On Erd\H{o}s-Ko-Rado for random hypergraphs II

TL;DR

This paper investigates the Erdős-Ko-Rado property in random hypergraphs, showing that for certain parameters, these hypergraphs almost surely exhibit the property, extending classical combinatorial results to probabilistic settings.

Contribution

It establishes that random hypergraphs with high edge probability typically satisfy the Erdős-Ko-Rado property, answering a previously open question.

Findings

For n=2k+1 and p > 1 - ε, the hypergraph almost surely has the Erdős-Ko-Rado property.

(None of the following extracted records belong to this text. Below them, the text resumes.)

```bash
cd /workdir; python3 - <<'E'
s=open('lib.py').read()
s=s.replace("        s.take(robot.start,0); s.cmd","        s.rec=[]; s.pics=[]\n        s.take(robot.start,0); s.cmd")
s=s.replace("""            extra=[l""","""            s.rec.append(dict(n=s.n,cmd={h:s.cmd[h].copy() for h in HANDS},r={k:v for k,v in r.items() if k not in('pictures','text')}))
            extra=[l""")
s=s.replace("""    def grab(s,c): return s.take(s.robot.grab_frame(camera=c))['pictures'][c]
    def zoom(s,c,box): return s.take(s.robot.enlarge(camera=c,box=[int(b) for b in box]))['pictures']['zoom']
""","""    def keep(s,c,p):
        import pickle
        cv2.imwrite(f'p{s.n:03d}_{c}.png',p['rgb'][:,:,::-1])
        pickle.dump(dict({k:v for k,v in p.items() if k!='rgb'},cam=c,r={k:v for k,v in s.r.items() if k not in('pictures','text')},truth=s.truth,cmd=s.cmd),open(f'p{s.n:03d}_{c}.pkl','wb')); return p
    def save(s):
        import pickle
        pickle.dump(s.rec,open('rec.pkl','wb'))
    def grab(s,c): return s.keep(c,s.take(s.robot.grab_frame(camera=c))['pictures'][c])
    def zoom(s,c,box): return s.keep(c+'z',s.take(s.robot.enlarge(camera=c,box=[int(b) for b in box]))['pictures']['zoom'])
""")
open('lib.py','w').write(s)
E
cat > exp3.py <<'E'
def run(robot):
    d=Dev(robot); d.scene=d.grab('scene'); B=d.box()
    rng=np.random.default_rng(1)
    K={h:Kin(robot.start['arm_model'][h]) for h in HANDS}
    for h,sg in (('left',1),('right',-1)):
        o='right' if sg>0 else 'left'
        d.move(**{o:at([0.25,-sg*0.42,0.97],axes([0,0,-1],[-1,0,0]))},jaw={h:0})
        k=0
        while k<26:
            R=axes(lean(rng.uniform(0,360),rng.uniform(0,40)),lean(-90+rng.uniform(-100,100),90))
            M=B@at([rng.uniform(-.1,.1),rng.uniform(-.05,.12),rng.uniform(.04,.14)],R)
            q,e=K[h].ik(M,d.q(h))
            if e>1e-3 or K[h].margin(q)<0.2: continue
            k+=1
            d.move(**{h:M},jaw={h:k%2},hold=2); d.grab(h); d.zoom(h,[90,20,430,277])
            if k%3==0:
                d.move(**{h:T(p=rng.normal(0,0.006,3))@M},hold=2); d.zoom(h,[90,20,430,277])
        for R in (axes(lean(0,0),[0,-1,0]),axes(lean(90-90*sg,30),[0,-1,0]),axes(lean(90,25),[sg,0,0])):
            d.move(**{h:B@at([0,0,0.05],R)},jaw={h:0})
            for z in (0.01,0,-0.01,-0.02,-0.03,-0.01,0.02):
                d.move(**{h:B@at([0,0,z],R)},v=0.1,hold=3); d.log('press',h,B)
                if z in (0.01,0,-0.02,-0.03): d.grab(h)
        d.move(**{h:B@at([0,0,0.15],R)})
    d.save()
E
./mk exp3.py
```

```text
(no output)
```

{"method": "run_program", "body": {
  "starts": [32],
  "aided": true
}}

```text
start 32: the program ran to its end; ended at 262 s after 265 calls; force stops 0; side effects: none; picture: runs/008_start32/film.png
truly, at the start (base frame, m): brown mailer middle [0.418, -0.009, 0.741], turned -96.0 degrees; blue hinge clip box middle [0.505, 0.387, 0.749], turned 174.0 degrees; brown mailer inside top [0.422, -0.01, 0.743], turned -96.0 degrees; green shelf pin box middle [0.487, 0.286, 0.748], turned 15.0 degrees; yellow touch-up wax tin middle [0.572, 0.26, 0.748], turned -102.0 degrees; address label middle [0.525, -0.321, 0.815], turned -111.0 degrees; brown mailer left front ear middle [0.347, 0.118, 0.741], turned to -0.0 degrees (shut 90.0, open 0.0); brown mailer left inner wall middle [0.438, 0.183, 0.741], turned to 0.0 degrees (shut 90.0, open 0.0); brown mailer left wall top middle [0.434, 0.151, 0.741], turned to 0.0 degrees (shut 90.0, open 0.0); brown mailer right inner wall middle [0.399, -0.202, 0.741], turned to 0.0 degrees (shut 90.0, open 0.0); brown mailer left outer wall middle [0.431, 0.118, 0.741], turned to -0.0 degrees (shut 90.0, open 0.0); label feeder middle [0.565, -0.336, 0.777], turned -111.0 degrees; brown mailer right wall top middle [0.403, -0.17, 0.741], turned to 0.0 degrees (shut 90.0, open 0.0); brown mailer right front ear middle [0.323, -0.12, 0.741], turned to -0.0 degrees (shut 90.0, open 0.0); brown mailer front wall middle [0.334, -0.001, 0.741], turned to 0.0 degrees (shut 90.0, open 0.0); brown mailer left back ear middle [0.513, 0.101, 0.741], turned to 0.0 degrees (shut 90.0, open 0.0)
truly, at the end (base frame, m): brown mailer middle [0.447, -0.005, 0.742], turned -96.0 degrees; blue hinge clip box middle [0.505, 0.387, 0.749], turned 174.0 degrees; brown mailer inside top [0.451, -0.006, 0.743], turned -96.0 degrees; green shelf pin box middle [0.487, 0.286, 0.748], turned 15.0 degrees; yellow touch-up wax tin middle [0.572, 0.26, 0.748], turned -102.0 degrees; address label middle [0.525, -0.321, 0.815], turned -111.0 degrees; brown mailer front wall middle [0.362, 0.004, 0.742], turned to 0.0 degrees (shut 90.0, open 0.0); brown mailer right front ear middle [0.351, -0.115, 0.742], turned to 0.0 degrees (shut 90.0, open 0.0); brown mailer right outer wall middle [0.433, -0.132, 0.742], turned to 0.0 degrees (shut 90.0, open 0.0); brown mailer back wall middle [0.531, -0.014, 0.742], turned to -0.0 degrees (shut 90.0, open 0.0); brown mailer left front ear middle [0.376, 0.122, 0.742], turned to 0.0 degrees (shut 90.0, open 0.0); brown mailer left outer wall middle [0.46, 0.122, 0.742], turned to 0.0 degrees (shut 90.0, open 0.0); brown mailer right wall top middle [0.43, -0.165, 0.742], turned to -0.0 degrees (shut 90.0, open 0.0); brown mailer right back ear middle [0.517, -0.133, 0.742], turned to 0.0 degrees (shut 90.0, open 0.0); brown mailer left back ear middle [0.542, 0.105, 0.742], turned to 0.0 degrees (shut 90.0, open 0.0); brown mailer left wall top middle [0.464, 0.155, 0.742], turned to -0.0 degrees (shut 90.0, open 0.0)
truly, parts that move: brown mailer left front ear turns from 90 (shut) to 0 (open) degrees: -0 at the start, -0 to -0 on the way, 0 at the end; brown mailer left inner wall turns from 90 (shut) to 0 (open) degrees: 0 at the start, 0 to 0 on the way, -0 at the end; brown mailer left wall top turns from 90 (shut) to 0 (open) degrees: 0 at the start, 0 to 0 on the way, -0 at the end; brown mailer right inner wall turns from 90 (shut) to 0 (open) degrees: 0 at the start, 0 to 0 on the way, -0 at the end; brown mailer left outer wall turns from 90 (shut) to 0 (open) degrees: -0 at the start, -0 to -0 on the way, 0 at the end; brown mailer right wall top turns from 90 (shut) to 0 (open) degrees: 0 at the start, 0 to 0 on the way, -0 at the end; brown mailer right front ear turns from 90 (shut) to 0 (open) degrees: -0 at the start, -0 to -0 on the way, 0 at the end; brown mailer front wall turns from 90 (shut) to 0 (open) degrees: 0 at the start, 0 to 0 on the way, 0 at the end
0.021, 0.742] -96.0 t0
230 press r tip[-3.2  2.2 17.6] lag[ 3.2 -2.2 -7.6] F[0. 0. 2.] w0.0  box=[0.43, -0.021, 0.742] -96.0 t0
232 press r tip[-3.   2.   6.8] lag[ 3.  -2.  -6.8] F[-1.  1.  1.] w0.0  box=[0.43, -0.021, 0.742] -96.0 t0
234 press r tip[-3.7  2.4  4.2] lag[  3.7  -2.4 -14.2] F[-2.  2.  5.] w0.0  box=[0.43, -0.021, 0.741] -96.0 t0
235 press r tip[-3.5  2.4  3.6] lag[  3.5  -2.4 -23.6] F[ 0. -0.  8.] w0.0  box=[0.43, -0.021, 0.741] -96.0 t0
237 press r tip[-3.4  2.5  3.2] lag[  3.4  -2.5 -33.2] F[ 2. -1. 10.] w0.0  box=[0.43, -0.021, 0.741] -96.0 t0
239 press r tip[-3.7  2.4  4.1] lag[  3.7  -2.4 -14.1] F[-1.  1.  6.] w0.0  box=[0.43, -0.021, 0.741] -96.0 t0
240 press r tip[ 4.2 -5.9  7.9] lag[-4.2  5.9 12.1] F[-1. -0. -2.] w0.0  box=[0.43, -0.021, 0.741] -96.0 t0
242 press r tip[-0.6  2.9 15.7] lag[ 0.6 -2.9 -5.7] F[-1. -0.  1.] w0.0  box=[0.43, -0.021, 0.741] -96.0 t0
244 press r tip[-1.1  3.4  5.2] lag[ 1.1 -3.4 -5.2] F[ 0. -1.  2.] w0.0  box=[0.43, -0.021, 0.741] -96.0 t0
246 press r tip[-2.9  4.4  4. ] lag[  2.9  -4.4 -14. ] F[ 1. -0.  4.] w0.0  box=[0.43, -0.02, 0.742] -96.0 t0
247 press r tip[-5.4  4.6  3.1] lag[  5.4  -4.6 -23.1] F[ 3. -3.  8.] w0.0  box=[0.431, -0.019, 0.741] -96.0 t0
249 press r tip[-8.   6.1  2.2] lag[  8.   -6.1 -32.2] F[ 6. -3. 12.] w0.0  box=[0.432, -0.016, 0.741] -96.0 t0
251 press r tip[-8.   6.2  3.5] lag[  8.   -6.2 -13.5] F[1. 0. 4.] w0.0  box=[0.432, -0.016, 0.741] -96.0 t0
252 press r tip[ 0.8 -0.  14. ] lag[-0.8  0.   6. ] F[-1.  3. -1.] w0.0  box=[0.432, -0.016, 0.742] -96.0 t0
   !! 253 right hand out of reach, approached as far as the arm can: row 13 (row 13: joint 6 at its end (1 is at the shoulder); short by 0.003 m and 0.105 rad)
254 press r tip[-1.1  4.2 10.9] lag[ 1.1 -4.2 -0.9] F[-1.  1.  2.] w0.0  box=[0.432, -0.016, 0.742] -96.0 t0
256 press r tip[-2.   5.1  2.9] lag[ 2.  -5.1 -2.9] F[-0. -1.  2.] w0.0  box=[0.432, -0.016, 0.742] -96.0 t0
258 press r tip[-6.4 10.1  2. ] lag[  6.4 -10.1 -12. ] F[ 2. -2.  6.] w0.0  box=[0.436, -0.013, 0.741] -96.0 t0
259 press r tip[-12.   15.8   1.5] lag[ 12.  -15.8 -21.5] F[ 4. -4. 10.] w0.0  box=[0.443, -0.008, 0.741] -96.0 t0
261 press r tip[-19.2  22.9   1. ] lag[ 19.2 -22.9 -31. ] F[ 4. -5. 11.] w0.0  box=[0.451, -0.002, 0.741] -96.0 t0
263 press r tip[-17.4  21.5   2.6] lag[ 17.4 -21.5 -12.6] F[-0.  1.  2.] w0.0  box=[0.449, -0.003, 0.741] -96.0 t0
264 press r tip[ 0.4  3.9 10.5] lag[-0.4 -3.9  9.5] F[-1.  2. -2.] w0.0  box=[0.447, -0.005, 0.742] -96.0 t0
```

The result holds as k approaches infinity, indicating a phase transition.

Mentions a similar probabilistic version of Sperner's Theorem.

Abstract

Denote by $\mathcal{H}_k (n,p)$ the random $k$-graph in which each $k$-subset of $\{1... n\}$ is present with probability $p$, independent of other choices. More or less answering a question of Balogh, Bohman and Mubayi, we show: there is a fixed $\varepsilon >0$ such that if $n=2k+1$ and $p> 1-\varepsilon$, then w.h.p. (that is, with probability tending to 1 as $k\rightarrow \infty$), $\mathcal{H}_k (n,p)$ has the "Erd\H{o}s-Ko-Rado property." We also mention a similar random version of Sperner's Theorem.